By Joe Deaux and Alvaro Ledgard
Deere & Co. and the United Auto Workers representing some 10,000 striking workers will return to the bargaining table Thursday, according to people familiar with the matter.
It’s the first time the two sides have met in more than a week, after union members rejected in a 55% to 45% vote a tentative agreement that would have increased wages by 10% in the first year of a six year contract and included a $8,500 signing bonus for every worker. Conversations have been ongoing, but this is the first formal sitdown to negotiate the next steps in reaching a ratified deal, one of the people said.
It’s unclear what details will be under discussion at the meeting in the Quad Cities area of Iowa and Illinois, according to the people, who asked not to be named because the information isn’t public. The meeting comes as the strike causes weeks-long delays for parts and component orders U.S. farmers need to keep combines running in the busiest season of the year.
Thursday marks four full weeks since workers began to strike, which has been bad news for farmers who depend on the company during the harvest season and already have been battling slowdowns due to the global supply chain crisis. The world’s biggest farm-equipment maker took a hard line after the tentative agreement was rejected, saying the deal was their best and final offer and that they would not be returning to the bargaining table.
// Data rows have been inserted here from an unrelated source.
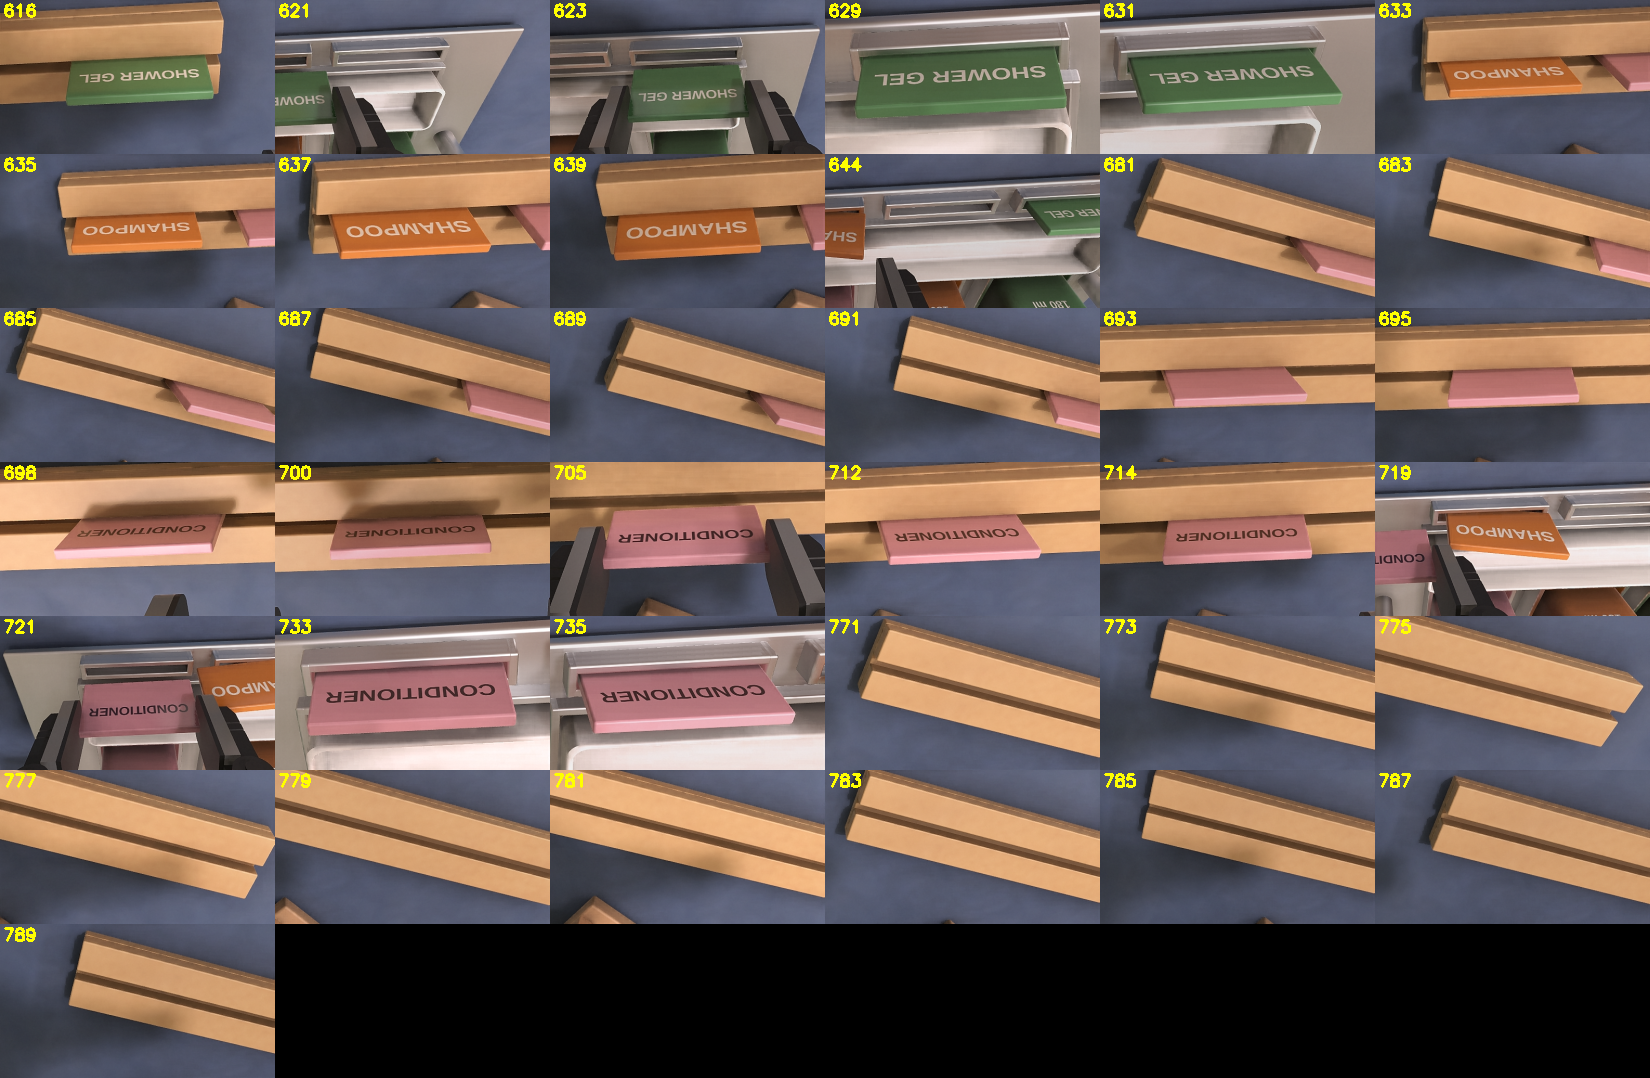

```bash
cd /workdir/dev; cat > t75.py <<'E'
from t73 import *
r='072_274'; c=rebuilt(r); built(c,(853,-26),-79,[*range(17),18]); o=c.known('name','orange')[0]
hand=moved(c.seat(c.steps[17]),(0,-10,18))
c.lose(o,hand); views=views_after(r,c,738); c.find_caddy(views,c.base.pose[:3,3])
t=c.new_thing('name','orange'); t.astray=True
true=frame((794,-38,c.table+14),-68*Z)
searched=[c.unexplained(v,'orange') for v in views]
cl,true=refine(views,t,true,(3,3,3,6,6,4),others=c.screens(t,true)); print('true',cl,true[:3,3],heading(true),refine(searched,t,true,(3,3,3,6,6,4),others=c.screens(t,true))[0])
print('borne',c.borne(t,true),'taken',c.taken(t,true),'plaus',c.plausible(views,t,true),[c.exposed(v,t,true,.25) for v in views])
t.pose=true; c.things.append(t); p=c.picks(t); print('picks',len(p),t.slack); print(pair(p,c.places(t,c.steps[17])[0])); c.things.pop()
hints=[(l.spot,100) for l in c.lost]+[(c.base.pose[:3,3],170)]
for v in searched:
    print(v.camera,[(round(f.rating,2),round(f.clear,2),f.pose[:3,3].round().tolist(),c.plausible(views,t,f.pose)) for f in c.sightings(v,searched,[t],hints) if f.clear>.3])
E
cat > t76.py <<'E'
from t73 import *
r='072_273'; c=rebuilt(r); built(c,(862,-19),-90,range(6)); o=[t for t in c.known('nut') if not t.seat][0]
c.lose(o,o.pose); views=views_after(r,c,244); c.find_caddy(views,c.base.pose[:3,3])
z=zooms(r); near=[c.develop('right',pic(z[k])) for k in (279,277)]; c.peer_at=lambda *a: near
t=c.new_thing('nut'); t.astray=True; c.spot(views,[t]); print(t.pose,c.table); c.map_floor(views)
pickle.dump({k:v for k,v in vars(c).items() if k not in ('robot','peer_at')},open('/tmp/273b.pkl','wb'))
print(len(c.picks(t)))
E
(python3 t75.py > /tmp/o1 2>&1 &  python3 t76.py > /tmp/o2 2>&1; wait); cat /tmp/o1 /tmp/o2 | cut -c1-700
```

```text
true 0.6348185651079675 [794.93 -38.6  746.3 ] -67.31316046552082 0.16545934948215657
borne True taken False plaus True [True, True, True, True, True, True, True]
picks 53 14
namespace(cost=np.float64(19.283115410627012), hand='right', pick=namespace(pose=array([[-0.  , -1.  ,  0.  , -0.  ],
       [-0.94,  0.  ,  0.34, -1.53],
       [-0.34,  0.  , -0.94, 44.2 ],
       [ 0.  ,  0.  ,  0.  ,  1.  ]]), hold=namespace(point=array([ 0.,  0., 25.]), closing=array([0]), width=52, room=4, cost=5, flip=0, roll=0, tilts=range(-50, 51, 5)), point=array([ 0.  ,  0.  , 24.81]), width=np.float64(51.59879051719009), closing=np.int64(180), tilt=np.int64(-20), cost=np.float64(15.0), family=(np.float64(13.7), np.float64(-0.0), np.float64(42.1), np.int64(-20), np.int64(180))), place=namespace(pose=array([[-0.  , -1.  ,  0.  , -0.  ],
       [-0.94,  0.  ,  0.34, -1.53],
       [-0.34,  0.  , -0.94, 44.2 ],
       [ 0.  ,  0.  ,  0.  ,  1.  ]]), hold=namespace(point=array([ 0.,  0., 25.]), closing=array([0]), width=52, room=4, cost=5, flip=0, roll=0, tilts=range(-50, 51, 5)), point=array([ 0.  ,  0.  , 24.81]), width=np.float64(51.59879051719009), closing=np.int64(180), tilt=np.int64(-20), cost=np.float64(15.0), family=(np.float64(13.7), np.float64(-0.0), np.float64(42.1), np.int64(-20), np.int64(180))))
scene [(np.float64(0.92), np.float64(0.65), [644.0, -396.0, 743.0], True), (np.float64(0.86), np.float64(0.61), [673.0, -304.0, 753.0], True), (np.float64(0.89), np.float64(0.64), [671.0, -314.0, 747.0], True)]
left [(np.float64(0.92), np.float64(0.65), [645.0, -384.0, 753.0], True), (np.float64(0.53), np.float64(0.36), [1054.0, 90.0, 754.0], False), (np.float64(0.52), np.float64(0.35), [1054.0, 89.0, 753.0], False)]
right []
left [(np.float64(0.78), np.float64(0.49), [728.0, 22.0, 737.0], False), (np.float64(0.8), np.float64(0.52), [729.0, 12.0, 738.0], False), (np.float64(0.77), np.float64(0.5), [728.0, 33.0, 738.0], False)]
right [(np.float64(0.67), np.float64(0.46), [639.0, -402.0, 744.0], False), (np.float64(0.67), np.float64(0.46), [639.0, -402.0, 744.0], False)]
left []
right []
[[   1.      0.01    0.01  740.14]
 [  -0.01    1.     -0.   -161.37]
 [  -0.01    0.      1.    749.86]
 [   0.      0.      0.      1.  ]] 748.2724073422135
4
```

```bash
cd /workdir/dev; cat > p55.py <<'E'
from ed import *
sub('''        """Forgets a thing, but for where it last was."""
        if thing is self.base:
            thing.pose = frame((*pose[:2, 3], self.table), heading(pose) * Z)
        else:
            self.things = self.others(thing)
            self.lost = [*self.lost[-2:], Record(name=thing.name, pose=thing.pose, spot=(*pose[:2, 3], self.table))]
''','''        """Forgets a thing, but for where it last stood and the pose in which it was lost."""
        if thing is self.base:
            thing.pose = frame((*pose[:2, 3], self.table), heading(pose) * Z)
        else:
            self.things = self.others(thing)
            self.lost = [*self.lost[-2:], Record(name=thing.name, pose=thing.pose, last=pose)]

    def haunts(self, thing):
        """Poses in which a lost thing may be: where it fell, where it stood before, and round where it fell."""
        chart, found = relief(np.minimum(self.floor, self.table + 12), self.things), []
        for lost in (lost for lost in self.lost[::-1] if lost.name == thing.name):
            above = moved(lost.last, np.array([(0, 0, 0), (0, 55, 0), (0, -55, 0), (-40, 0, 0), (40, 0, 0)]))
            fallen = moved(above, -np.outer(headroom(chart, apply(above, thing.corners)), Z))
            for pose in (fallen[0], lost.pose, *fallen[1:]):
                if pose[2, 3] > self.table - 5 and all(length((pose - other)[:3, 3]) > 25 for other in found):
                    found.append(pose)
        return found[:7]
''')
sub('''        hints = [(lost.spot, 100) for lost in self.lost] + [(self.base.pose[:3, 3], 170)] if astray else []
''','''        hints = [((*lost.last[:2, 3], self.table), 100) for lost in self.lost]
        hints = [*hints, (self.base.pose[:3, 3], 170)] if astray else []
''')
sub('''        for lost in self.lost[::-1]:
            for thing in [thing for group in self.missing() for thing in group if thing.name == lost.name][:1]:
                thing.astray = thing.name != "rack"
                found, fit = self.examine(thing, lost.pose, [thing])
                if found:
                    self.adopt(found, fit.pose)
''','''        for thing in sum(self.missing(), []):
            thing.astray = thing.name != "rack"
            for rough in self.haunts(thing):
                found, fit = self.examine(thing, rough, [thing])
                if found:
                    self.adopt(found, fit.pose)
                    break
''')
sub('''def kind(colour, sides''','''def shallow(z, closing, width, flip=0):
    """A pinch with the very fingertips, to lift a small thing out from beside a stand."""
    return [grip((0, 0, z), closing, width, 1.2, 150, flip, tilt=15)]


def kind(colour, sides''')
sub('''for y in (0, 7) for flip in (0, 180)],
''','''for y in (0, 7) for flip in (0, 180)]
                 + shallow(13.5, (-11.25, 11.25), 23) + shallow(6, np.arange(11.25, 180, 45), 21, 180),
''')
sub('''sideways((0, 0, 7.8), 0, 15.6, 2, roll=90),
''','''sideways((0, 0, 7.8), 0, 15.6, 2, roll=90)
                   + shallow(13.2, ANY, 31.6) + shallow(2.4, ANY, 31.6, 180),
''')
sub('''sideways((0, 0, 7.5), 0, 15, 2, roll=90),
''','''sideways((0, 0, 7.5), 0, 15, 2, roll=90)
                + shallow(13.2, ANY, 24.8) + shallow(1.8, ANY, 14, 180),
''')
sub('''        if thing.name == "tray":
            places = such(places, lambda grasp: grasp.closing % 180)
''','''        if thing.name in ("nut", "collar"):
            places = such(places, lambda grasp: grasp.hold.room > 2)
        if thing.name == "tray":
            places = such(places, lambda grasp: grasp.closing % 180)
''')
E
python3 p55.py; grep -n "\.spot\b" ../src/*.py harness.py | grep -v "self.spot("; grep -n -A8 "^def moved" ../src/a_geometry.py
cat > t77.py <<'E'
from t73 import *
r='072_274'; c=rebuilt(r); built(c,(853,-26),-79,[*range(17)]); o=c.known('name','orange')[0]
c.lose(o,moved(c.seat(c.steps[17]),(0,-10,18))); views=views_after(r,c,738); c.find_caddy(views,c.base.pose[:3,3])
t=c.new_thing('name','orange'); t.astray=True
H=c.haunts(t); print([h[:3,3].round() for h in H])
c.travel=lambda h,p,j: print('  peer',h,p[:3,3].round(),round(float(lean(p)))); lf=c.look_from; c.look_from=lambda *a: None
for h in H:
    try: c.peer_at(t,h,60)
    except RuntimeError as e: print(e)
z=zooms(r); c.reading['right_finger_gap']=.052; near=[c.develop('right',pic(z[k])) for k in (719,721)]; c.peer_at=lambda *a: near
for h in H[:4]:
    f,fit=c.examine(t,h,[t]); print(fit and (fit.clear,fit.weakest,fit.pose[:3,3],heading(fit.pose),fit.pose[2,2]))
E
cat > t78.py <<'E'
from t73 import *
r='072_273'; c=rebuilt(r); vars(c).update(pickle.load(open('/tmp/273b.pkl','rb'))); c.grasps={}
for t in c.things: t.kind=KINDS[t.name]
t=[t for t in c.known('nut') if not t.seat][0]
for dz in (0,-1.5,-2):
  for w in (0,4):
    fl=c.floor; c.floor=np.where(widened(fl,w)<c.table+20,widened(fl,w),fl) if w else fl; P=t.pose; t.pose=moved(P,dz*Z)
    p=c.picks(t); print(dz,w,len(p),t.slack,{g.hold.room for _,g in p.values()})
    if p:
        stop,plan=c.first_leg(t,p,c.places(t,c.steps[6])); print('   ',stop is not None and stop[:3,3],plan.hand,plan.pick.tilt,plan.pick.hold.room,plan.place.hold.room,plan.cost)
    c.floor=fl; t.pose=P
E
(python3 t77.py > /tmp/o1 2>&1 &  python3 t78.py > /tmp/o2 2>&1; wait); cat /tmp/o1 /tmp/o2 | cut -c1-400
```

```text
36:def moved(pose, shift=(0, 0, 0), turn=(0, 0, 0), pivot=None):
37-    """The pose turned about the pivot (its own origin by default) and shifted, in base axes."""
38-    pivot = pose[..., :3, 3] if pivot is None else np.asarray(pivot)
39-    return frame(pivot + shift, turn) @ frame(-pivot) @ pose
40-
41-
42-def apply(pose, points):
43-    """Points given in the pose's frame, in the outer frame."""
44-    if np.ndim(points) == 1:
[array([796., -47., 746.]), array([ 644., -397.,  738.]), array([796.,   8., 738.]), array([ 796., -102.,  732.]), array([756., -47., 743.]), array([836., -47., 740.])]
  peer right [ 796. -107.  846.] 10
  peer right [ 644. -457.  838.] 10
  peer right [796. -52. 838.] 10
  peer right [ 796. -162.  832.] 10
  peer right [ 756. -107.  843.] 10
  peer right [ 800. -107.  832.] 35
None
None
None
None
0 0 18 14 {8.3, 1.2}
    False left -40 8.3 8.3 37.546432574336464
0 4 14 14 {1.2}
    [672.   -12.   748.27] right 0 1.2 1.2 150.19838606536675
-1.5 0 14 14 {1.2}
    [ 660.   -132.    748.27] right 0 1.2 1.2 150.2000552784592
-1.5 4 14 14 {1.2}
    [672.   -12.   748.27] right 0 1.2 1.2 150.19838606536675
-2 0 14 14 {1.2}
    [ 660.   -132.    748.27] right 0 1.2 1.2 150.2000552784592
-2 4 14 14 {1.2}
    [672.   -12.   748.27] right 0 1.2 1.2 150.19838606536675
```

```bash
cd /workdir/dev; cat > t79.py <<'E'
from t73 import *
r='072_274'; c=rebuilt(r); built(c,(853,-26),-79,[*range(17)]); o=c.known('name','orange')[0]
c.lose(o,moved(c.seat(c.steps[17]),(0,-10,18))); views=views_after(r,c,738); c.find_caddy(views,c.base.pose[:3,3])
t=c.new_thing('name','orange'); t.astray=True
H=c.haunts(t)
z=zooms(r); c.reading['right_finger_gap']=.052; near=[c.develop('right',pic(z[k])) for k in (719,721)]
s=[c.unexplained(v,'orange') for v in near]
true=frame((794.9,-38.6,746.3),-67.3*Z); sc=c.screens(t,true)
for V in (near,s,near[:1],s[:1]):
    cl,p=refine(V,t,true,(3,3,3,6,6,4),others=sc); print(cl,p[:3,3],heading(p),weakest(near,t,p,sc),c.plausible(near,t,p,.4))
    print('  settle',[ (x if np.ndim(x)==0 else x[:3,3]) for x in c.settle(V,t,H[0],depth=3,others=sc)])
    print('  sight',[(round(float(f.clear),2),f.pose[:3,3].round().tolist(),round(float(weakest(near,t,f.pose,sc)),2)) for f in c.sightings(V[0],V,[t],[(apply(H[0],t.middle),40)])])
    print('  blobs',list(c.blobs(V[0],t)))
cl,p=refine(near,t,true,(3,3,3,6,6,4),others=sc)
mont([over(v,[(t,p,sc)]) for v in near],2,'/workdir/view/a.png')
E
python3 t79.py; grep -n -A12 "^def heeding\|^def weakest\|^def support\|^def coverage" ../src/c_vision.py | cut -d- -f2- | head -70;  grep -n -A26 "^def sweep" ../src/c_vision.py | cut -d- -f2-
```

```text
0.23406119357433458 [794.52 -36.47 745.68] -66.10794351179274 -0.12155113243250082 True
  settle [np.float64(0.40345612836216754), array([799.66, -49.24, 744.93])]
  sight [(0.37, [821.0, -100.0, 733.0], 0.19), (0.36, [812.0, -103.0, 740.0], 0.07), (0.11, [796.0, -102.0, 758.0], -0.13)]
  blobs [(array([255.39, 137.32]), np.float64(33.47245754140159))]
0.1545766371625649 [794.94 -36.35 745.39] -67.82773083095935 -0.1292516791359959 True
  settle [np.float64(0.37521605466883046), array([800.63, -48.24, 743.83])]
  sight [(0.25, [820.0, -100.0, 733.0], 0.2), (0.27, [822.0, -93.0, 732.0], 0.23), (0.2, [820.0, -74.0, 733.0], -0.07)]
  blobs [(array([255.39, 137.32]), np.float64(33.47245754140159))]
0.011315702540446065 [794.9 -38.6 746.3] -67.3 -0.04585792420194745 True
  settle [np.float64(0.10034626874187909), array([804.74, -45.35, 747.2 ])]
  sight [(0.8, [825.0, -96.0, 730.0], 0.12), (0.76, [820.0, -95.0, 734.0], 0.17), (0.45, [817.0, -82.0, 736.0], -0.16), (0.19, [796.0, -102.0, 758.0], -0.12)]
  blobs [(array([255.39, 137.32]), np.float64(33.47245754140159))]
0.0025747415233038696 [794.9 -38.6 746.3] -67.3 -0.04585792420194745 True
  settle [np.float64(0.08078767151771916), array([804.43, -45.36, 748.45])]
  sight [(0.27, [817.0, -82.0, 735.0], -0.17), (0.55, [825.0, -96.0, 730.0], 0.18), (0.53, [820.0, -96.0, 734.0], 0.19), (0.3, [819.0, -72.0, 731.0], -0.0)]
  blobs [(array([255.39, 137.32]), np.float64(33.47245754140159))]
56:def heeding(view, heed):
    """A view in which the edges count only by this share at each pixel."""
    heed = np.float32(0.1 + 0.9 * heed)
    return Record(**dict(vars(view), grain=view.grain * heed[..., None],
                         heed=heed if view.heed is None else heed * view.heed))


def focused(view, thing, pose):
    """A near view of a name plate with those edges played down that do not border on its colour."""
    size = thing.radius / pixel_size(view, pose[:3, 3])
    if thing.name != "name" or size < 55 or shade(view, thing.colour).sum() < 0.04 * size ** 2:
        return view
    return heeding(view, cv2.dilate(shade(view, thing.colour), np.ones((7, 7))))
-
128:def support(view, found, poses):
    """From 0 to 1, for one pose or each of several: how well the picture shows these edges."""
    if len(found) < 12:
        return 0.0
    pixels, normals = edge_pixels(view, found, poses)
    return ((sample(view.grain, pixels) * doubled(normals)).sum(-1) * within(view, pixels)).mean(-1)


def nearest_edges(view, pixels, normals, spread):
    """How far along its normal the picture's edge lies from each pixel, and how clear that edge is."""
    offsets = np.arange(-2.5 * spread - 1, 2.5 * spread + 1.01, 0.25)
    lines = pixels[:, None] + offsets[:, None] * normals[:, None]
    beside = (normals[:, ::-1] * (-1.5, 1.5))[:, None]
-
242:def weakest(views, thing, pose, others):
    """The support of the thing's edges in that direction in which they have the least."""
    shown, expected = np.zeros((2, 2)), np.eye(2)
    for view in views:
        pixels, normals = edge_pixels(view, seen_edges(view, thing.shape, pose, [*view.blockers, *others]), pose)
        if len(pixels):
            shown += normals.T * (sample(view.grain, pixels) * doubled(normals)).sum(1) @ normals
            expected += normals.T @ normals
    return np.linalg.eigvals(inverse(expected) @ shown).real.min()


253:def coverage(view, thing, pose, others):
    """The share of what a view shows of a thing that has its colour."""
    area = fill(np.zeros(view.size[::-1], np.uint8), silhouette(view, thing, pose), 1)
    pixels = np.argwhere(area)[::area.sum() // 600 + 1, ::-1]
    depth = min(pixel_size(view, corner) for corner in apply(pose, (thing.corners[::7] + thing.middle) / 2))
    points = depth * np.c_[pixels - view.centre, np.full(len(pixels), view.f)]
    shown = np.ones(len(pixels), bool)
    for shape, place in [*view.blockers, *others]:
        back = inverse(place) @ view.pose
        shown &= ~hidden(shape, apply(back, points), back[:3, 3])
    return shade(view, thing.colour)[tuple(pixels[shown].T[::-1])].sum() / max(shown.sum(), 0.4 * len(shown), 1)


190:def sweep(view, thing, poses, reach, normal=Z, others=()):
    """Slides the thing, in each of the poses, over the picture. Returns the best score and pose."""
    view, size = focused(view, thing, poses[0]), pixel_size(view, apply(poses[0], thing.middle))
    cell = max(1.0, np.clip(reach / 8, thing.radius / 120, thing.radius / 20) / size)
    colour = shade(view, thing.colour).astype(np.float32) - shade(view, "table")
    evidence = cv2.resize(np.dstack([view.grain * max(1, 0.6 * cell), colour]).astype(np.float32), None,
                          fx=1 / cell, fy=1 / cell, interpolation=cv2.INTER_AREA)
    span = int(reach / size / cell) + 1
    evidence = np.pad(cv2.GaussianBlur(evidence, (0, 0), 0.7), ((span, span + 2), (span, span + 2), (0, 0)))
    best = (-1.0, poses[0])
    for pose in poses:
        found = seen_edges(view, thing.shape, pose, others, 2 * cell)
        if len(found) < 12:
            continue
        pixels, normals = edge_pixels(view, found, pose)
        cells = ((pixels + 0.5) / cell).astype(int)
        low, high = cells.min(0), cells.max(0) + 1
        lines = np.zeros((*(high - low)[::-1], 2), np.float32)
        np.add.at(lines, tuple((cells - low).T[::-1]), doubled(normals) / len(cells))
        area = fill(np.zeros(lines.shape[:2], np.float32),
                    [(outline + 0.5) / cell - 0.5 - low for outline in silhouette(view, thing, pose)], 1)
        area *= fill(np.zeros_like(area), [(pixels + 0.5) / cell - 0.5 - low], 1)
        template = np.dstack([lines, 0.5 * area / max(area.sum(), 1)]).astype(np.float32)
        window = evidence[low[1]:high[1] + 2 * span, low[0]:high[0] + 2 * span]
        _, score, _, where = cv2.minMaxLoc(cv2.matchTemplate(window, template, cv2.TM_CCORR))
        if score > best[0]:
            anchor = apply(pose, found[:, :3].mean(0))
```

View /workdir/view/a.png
The second tentative agreement union members voted down last week would have also raised wages by 5% in the third and fifth years of the contract, but the existing “two-tier” compensation system remained a sticking point for workers hired since 1997, who receive less generous benefits than those who started working at Deere earlier.
Shares of Deere are up more than 30% this year as demand for farm equipment is at its highest in years. Deere is enjoying record profits, with projections for its full-year earnings between $5.7 billion and $6.1 billion. The company would have to raise prices on its farm equipment by about 1.5% to fully offset the $3.5 billion increase in labor costs, according to JPMorgan analysts, based on what was offered in the latest agreement.